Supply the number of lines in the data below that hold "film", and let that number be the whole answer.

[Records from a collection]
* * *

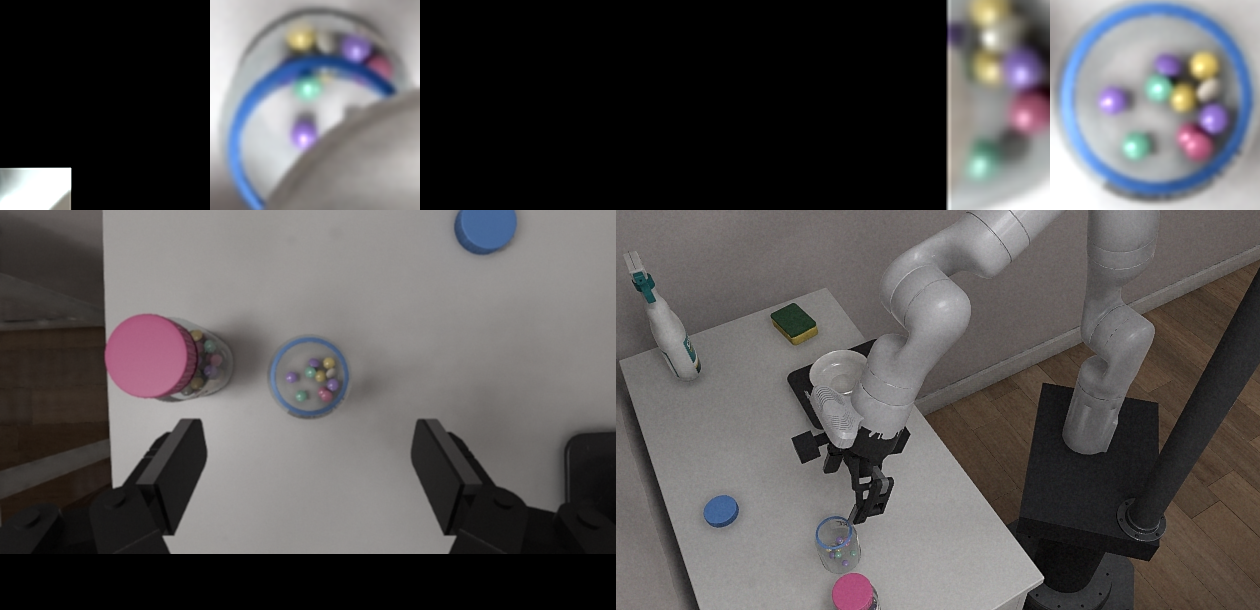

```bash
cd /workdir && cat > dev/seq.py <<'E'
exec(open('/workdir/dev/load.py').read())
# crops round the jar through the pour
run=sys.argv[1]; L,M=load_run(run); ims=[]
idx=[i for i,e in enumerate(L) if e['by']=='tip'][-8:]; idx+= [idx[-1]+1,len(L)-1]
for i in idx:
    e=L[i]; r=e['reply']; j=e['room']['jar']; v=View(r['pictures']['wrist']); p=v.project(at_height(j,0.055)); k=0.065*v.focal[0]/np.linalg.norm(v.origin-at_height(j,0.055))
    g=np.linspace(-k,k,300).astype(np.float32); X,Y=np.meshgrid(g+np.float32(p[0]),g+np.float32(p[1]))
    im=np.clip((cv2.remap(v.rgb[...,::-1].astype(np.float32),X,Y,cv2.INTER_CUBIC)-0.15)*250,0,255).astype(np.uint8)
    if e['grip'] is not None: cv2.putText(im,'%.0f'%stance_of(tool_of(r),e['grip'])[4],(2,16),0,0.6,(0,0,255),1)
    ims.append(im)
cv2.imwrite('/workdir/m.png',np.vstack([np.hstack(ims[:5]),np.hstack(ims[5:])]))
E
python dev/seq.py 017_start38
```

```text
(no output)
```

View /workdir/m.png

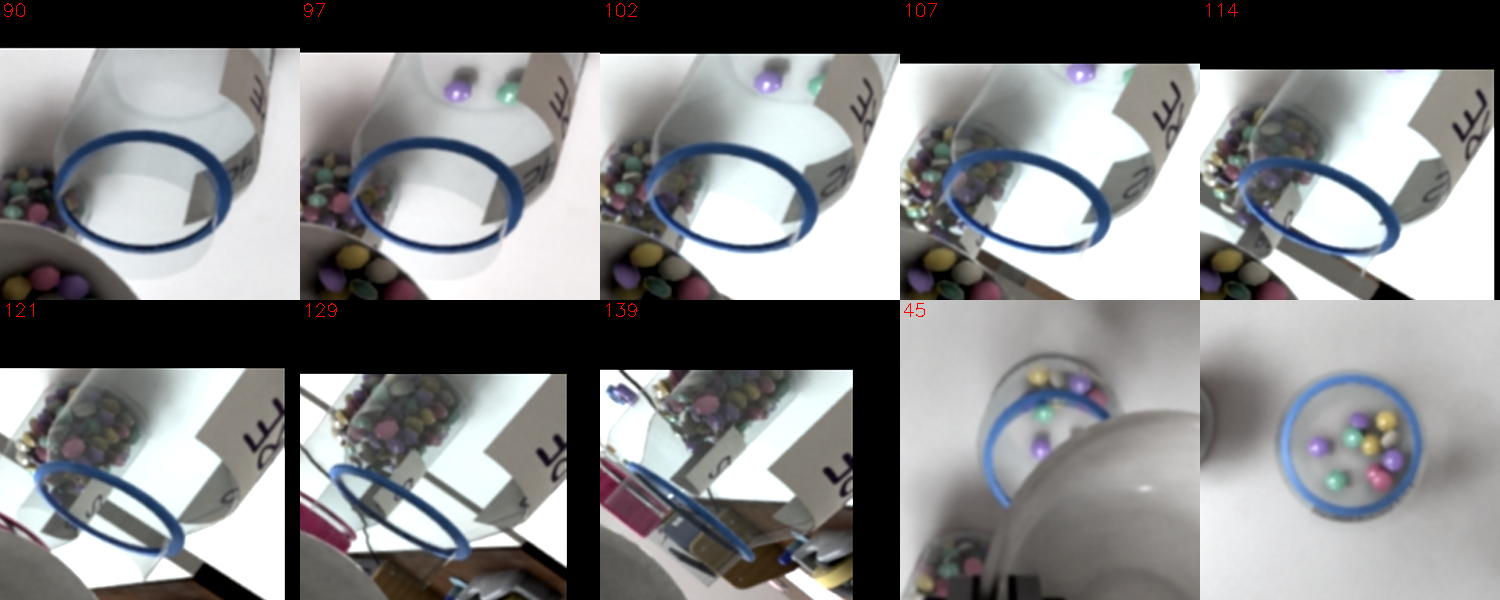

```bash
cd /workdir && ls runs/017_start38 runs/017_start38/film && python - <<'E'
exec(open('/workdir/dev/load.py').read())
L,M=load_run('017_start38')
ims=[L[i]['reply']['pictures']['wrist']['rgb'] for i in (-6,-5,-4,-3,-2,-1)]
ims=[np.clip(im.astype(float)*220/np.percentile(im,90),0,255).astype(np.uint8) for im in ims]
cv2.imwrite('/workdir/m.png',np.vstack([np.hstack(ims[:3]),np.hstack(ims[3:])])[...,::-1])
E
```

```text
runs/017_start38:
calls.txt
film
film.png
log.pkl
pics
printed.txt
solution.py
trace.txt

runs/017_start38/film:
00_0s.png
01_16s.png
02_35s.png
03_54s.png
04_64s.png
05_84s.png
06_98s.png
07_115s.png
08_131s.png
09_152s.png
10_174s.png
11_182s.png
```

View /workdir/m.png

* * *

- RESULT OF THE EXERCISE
4